The shady ways Myers-Briggs and AI are used in corporate hiring – New York Post

Say you’re a job-seeker who’s got a pretty good idea of what employers want to hear. Like many companies these days, your potential new workplace will give you a personality test as part of the hiring process. You plan to give answers that show you’re enthusiastic, a hard worker and a real people person.

Then they put you on camera while you take the test verbally, and you frown slightly during one of your answers, and their facial-analysis program decides you’re “difficult.”

Sorry, next please!

This is just one of many problems with the increasing use of artificial intelligence in hiring, contends the new documentary “Persona: The Dark Truth Behind Personality Tests,” premiering Thursday on HBO Max.

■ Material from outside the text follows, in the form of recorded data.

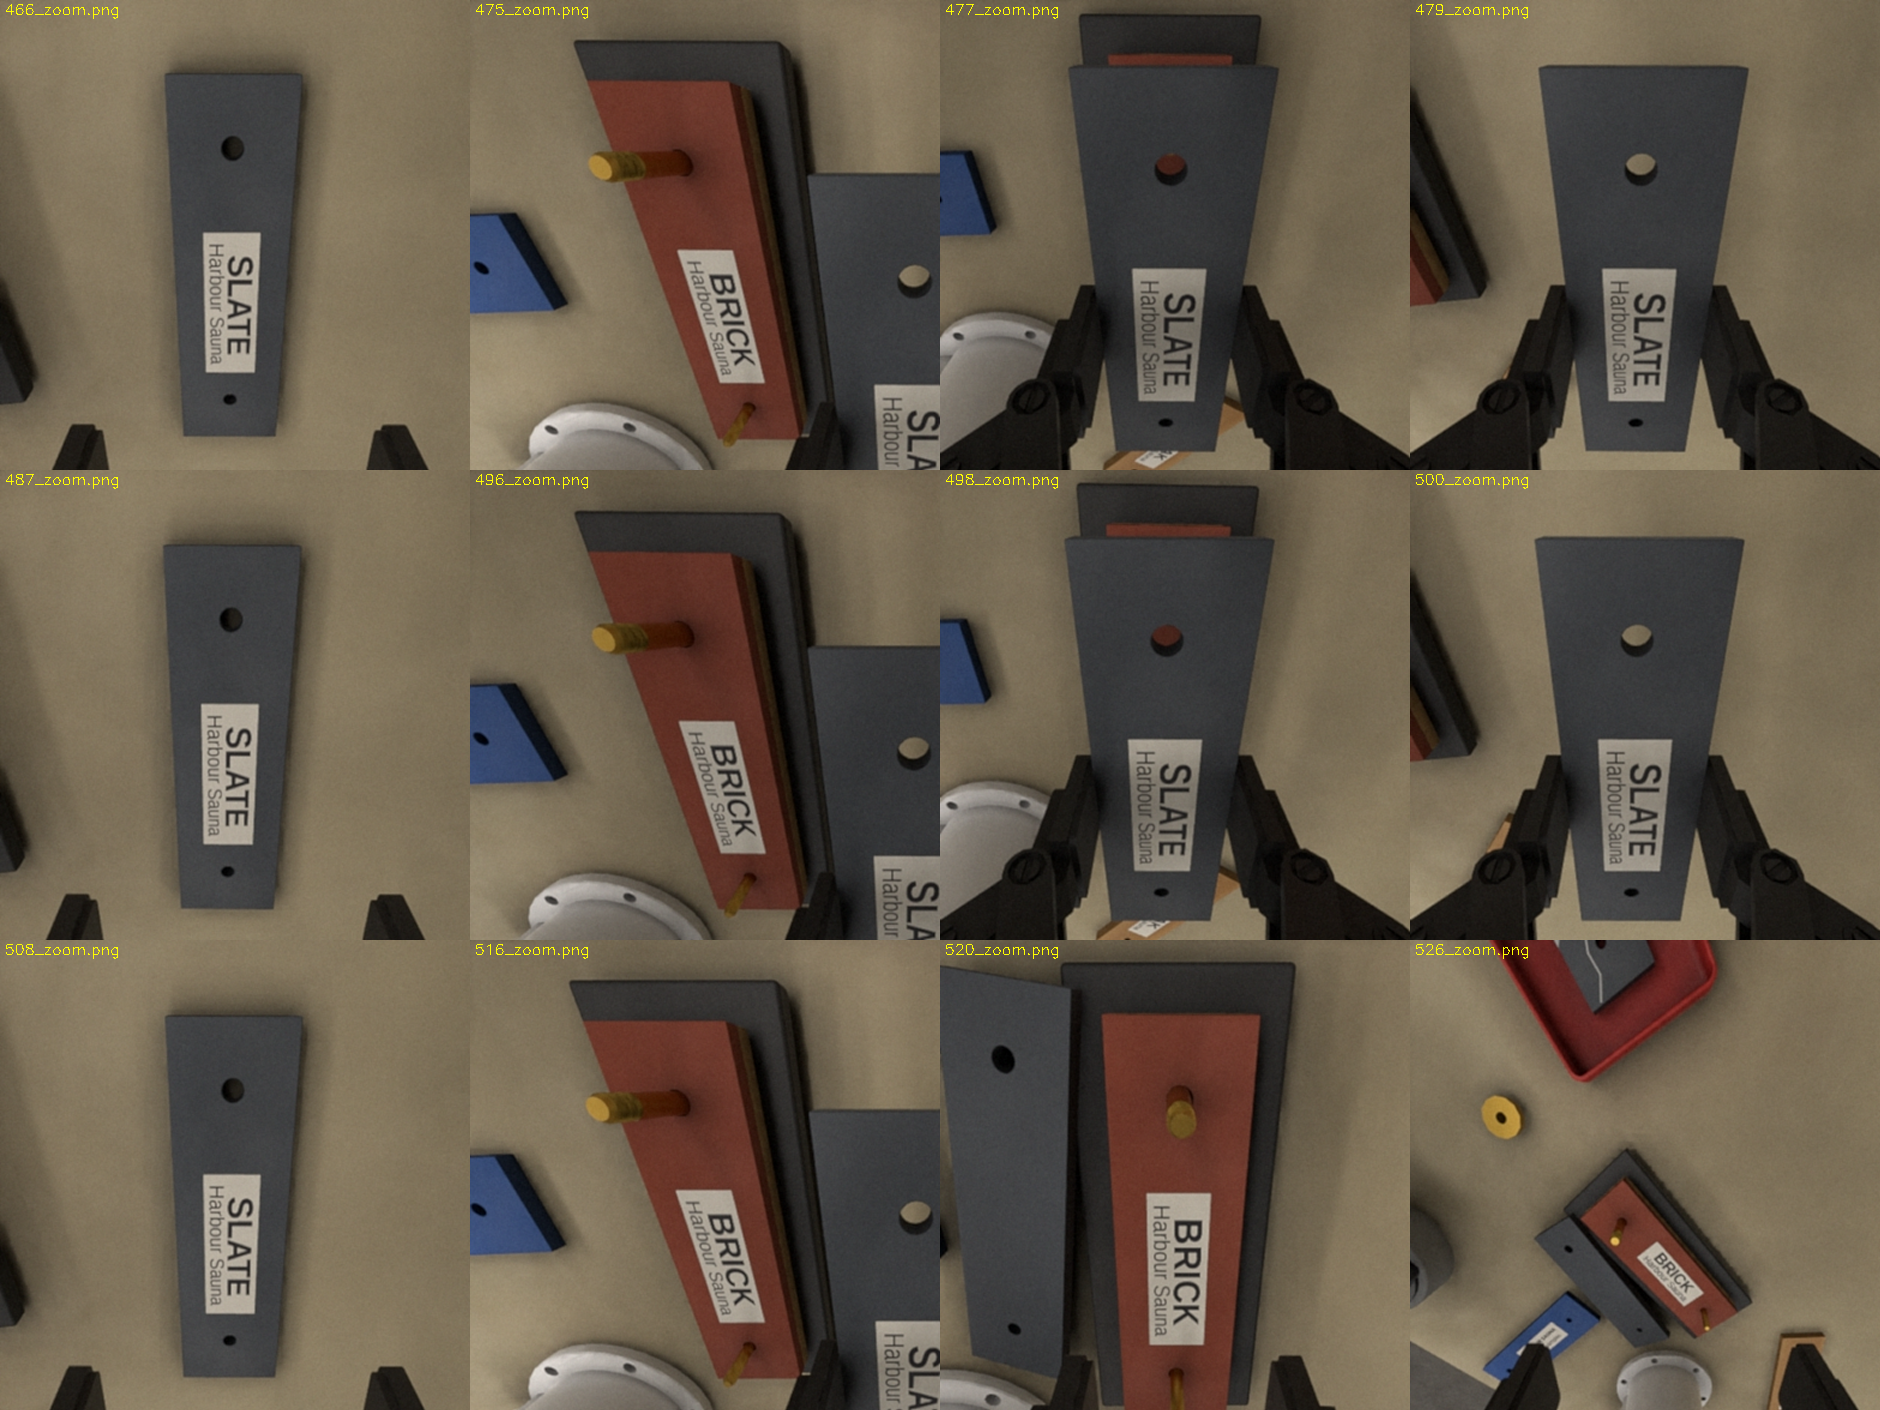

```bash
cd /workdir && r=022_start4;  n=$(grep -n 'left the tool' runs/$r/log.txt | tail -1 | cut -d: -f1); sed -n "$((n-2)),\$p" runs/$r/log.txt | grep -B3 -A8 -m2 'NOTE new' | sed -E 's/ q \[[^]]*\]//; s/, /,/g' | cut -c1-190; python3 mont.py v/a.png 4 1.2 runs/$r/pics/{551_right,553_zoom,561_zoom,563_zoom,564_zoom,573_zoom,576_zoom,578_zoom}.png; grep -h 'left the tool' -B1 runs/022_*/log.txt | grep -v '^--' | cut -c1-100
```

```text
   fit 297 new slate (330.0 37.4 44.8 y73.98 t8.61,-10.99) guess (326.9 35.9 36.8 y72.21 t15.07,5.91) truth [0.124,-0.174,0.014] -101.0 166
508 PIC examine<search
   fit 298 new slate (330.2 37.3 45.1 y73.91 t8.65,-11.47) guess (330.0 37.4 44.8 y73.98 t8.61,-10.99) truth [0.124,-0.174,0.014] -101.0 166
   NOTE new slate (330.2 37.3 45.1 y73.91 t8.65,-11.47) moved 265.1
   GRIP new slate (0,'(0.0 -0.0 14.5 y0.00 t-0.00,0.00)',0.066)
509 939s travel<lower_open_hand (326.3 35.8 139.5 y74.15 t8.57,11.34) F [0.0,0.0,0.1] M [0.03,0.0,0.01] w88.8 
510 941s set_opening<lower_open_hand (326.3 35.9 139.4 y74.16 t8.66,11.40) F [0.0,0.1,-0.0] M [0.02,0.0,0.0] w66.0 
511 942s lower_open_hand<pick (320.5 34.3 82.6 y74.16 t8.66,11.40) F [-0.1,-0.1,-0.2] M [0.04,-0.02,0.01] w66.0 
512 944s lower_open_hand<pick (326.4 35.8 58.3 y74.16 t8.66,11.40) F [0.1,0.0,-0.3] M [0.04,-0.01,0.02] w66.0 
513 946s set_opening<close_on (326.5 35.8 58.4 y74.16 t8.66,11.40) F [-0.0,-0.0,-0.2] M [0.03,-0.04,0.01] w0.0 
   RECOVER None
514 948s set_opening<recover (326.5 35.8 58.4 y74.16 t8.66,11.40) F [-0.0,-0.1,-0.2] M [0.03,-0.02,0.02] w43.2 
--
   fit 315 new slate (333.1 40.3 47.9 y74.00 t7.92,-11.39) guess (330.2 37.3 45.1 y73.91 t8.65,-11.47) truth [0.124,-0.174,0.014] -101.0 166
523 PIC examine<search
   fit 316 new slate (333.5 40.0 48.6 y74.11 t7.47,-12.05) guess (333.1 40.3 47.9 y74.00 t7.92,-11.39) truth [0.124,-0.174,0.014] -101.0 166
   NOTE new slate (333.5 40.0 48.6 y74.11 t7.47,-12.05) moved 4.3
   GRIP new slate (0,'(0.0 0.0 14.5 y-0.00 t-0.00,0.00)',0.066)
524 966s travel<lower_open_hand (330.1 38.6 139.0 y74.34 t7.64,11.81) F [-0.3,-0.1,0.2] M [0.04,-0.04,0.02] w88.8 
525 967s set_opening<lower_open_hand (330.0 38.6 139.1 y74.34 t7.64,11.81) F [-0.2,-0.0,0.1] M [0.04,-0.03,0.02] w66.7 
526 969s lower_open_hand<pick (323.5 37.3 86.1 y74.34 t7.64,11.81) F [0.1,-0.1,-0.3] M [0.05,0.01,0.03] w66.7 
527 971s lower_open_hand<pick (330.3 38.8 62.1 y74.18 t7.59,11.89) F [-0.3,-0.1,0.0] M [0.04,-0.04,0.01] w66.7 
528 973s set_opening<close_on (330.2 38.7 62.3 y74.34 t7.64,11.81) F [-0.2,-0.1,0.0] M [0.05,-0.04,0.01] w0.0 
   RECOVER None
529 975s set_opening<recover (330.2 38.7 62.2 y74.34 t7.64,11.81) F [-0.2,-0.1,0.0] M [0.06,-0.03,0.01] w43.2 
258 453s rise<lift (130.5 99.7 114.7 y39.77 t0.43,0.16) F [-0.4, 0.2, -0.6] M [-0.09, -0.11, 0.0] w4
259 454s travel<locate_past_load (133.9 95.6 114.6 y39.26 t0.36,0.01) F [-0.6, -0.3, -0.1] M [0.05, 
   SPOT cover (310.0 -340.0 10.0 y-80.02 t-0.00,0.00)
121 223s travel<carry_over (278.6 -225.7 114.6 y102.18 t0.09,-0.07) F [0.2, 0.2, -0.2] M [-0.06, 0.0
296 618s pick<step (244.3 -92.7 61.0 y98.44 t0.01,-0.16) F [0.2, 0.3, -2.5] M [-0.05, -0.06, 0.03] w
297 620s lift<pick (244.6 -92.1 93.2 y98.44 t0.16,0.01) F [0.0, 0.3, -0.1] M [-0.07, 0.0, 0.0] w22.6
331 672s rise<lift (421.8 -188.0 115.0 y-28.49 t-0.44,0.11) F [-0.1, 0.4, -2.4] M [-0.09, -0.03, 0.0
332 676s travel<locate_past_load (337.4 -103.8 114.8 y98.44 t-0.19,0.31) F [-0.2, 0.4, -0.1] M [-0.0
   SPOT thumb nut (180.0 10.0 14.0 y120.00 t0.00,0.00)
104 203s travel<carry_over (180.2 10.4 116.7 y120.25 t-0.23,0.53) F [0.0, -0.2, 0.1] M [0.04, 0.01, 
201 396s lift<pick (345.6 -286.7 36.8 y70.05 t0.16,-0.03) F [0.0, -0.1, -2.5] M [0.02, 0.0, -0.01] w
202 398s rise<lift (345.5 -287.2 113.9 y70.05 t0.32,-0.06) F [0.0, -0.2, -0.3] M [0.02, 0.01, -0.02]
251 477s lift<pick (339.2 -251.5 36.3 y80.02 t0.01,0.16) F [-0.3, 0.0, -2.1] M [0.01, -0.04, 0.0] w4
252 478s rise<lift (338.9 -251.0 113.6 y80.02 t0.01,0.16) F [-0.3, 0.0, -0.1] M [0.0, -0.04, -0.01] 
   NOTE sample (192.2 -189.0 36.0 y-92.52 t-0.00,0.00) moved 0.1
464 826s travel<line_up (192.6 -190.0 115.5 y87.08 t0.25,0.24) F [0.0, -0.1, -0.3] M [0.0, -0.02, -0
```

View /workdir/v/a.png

The film, from director Tim Travers Hawkins, begins with the origins of the Myers-Briggs Type Indicator personality test. The mid-20th century brainchild of a mother-daughter team, it sorts people based on four factors: introversion/extraversion, sensing/intuition, thinking/feeling and judging/perceiving. The quiz, which has an astrology-like cult following for its 16 four-lettered “types,” has evolved into a hiring tool used throughout corporate America, along with successors such as the “Big Five,” which measures five major personality traits: openness, conscientiousness, extraversion, agreeableness and neuroticism.

“Persona” argues that the written test contains certain baked-in prejudices; for example, the potential for discriminating against those not familiar with the type of language or scenarios used in the test. 

And according to the film, incorporating artificial intelligence into the process makes things even more problematic.

The technology scans written applications for red-flag words and, when an on-camera interview is involved, screens applicants for facial expressions that might contradict responses. 

Four Generations of Briggs Meyers Women.
Four Generations of Briggs Meyers Women.
HBO Max

“[It] operates on 19th-century pseudo-scientific reasoning that emotions and character can be standardized from facial expressions,” Ifeoma Ajunwa, associate professor of law and director of the AI Decision-Making Research Program at University of North Carolina Law, told The Post via email.

Ajunwa, who appears the film, says the potential for bias is huge. “Given that the automated systems are usually trained on white male faces and voices, the facial expressions or vocal tones of women and racial minorities may be misjudged. In addition, there is the privacy concern arising from the collection of biometric data.”

One widely used recruiting company, HireVue, would analyze applicants’ “facial movements, word choice and speaking voice before ranking them against other applicants based on an automatically generated ’employability’ score,” the Washington Post reported. The company has since stopped the practice, it announced just last month

Although they claim “visual analysis no longer significantly added value to the assessments,” the move followed an outcry over potentially damaging effects.

Cathy O’Neil is a data science consultant, author of “Weapons of Math Destruction: How Big Data Increases Inequality and Threatens Democracy,” and one of the experts interviewed in “Persona.” Her company, O’Neil Risk Consulting & Algorithmic Auditing (ORCAA), provided an audit of practices at HireVue following their announcement.

“No technology is inherently harmful; it is just a tool,” she told The Post via email. “But just as a sharp knife can be used to cut bread or kill a man, facial recognition could be used to harm individuals or communities . . . This is particularly true because people often assume that technology is objective and even perfect. If we have blind faith in something deeply complex and profoundly opaque, that is always a mistake.”

A typical question from the Myers-Briggs personality test.
A typical question from the Myers-Briggs personality test.
HBO Max

There have been a spate of legislative actions around the use of facial algorithms in recent years. But New York City is the first to introduce a bill that would specifically regulate their use in the hiring process. It would compel companies to disclose to applicants that they are using the technology, and conduct an annual audit for bias.

Just as a sharp knife can be used to cut bread or kill a man, facial recognition could be used to harm individuals or communities.

Data science consultant Cathy O’Neil

But Ajunwa thinks this doesn’t go far enough. It is “a necessary first step to preserving the civil liberties of workers,” she said. But “what we need are federal regulations that attach to federal anti-discrimination laws and which would apply in all states, not just New York City.”

To those who knew Isabel Briggs Myers, seeing the test, hand-in-hand with AI, being used to ruthlessly determine whether people are “hirable” seems a far cry from her original intention, which was to help users find their true callings.

As one of Briggs Myers’ granddaughters says in the film, “I think there are ways it’s being used that she would want to correct.”